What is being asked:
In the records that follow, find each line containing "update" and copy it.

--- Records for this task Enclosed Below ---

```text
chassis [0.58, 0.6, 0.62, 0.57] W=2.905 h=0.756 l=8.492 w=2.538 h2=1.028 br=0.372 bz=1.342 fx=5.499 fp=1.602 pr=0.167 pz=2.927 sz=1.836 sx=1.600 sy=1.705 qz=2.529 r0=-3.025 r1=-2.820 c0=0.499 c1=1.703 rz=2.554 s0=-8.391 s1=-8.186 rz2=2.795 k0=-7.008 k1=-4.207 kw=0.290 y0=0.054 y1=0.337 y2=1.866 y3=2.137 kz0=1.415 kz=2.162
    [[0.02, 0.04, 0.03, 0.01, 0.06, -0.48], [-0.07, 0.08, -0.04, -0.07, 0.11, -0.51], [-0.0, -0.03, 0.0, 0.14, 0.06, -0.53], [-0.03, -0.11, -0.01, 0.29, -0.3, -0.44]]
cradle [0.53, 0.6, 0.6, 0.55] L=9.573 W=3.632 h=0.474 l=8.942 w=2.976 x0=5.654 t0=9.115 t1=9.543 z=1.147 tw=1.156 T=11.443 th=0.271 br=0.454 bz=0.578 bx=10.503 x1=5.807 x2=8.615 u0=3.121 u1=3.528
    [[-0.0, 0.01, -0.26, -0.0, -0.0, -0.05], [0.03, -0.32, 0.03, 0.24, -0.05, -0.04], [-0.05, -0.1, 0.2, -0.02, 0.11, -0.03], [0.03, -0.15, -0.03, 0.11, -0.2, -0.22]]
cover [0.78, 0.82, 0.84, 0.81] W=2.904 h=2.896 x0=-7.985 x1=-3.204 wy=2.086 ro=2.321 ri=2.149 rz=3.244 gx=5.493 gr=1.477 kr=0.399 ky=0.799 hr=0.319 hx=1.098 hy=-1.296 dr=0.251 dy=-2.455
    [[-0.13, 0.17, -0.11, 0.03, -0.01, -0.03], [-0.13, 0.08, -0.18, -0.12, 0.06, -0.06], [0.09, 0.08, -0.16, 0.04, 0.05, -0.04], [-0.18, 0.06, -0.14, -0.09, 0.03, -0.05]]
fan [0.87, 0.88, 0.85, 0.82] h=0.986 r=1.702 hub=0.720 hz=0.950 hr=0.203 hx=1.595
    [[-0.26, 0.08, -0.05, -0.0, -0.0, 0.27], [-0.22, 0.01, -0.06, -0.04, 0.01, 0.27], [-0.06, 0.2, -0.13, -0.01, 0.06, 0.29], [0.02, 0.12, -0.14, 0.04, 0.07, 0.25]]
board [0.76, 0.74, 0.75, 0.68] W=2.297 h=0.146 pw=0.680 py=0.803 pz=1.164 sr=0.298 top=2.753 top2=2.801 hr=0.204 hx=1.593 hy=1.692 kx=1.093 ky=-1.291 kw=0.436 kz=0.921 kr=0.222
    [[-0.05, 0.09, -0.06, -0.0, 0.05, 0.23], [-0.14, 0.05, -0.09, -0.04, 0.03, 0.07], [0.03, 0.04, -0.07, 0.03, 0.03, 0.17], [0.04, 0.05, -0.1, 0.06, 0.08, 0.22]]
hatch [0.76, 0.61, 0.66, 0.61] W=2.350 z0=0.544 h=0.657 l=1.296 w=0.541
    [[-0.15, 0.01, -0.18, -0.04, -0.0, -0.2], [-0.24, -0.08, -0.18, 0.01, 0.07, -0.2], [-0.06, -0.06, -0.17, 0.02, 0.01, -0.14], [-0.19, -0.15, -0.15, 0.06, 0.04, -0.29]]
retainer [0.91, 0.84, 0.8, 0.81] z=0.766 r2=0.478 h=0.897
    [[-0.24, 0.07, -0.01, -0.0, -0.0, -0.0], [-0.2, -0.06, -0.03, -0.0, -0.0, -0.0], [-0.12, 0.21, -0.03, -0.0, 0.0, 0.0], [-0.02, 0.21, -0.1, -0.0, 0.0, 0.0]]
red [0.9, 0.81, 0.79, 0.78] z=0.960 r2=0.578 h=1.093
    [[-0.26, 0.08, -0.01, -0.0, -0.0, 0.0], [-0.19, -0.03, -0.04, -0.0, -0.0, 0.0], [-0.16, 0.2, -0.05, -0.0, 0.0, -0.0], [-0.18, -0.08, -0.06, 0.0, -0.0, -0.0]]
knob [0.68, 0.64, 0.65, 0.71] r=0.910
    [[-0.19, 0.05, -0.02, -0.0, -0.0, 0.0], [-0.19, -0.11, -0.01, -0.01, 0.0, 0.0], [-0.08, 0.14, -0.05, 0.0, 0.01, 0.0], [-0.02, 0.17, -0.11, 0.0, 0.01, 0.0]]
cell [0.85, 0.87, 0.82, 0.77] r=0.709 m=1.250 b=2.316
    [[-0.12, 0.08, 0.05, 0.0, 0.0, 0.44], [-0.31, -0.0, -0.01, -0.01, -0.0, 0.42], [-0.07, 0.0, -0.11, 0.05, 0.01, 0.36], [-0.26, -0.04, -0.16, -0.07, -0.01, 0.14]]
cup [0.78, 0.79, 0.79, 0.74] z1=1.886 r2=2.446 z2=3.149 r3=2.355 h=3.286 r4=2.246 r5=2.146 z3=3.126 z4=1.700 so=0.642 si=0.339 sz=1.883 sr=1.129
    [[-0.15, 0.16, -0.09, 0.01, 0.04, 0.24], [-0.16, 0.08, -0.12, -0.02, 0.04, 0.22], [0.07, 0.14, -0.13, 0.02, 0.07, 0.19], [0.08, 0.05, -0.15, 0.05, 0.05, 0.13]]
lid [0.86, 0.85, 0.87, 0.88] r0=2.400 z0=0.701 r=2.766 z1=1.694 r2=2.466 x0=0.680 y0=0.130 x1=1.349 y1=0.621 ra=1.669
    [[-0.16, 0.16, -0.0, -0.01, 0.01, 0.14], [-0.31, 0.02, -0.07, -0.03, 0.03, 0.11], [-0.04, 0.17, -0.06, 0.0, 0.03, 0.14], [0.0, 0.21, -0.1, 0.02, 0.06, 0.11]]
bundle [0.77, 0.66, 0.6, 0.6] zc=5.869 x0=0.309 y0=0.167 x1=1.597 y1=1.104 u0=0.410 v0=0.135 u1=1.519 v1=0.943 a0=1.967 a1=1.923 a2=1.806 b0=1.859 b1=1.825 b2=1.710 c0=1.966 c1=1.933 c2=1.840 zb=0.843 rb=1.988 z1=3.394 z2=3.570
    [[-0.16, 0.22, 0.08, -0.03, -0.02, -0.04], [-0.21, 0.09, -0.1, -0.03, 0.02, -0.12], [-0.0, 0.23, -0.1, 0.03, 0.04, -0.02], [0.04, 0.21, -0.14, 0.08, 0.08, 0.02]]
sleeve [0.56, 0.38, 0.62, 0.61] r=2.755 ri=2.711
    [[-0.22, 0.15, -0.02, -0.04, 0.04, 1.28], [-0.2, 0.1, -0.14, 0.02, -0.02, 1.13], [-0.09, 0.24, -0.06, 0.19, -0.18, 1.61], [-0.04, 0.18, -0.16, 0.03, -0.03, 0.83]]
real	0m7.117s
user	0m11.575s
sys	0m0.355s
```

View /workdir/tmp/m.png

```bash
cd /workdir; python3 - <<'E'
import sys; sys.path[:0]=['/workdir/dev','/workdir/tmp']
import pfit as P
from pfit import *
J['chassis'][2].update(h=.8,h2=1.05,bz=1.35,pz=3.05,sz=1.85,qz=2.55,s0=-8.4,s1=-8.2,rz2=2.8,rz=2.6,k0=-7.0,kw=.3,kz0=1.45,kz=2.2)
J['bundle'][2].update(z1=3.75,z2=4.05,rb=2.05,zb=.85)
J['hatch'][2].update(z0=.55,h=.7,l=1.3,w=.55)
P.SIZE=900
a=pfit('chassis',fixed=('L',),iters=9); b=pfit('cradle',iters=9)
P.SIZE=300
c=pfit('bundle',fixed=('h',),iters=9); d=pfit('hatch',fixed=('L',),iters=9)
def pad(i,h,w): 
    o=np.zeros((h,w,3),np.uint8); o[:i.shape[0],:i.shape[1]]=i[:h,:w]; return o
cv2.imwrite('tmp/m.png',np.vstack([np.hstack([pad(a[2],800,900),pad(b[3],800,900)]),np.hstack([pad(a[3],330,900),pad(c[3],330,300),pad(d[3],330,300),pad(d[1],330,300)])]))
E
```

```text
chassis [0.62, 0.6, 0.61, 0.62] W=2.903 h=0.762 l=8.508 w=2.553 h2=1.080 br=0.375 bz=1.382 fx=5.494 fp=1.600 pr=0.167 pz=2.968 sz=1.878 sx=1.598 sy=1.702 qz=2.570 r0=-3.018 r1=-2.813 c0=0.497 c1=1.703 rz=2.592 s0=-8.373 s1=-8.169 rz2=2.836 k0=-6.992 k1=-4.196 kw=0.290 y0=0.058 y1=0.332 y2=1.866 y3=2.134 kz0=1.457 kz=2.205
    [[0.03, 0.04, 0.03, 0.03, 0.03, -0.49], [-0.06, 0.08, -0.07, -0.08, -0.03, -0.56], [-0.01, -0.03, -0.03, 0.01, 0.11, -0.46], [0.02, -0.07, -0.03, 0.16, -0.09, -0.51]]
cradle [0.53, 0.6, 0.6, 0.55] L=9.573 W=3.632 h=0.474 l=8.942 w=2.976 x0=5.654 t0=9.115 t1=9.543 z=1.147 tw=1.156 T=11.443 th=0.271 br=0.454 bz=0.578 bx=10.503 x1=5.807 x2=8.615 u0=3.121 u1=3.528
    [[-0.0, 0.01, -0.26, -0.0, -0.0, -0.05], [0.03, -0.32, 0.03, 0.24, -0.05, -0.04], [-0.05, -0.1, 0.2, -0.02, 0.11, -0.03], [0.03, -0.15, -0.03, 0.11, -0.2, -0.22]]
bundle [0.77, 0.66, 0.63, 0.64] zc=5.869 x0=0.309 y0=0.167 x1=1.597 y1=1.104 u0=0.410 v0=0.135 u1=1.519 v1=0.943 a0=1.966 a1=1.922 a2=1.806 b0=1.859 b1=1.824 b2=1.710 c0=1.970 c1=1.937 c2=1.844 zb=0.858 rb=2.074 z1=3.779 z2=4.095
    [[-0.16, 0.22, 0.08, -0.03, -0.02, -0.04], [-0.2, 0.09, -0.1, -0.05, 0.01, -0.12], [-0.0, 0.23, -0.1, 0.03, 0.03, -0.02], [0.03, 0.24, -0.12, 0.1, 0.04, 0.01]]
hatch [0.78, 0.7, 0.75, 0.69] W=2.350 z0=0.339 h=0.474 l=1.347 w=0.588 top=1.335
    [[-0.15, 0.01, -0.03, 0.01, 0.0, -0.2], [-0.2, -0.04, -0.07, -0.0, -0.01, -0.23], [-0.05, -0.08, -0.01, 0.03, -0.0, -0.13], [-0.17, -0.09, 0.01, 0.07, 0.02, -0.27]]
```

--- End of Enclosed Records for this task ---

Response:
J['chassis'][2].update(h=.8,h2=1.05,bz=1.35,pz=3.05,sz=1.85,qz=2.55,s0=-8.4,s1=-8.2,rz2=2.8,rz=2.6,k0=-7.0,kw=.3,kz0=1.45,kz=2.2)
J['bundle'][2].update(z1=3.75,z2=4.05,rb=2.05,zb=.85)
J['hatch'][2].update(z0=.55,h=.7,l=1.3,w=.55)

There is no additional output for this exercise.